It sounds like a plot from a bad science-fiction movie. Just as a new government is rebuilding a nation after a devastating hurricane, the country is attacked by a pest that threatens to ruin agriculture.
So the government imports swarms of killer wasps and parasitic beetles to eat the infestation. What could go wrong?
This is reality for the Cayman Islands, the tiny British protectorate in the Caribbean. In September 2004 Hurricane Ivan cut through the Caymans, home to 50,000 people. Now comes Pink Hibiscus Mealybug, which feeds on staples such as cucumber, lettuce and mango -- and presents the islands with a new crisis.
Confirmation that the bug was on the island prompted an immediate reaction from officials. Thousands of parasitic beetles started arriving, courtesy of the US Department of Agriculture.
Wasps will be introduced in two weeks. They will be released in the affected areas with the hope that, within a year, the bug will have been 90 percent eradicated.

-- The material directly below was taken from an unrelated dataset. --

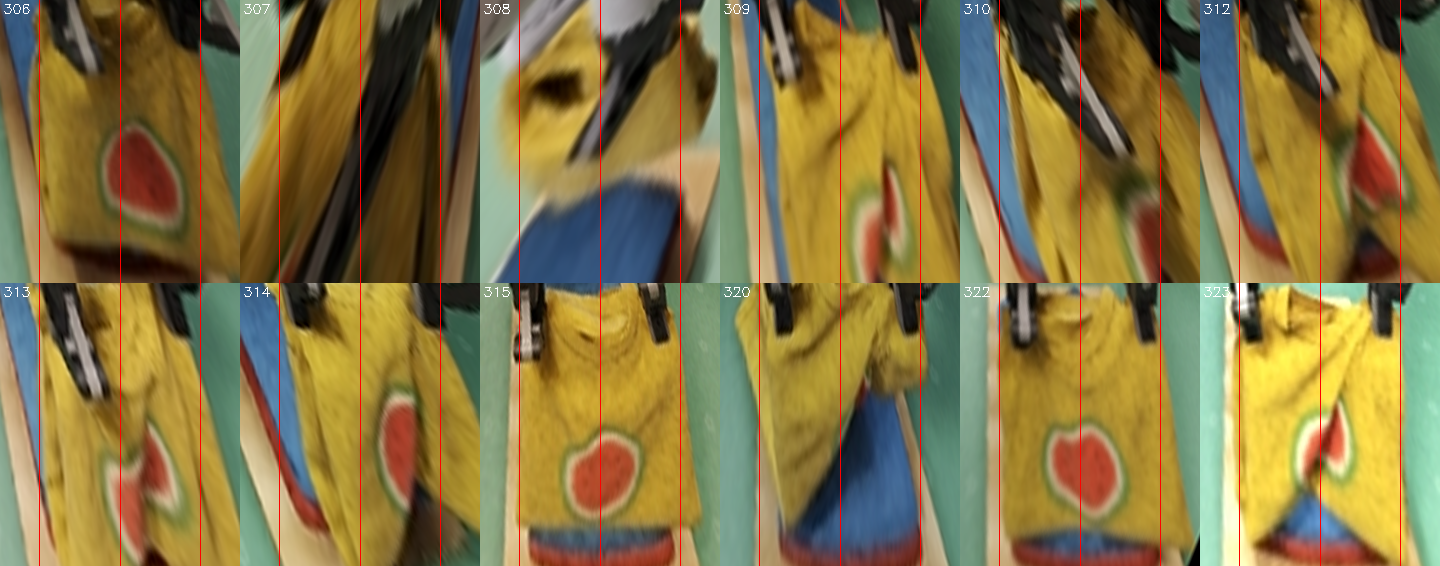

However, the pink strain of mealybug is particularly nasty and it is nearly impossible to get rid of it completely.
A tiny, sap-sucking insect, it forms colonies to feed on about 250 plant species, killing them by injecting a toxic saliva. The bug has a sticky protective coating, making it immune to pesticides and fire, the favored method of some residents.
The wasps are bred in Puerto Rico and shipped to Florida at a rate of 10,000 a week. The US Department of Agriculture has agreed to send 5,000 wasps a week to the Caymans for the foreseeable future.
Kurt Tibbetts, the Cayman Minister of Agriculture, told a meeting of farmers last week that they must not panic.
"We don't know exactly where it is, how long it has been here, or where it came from. But we know it is here," he said.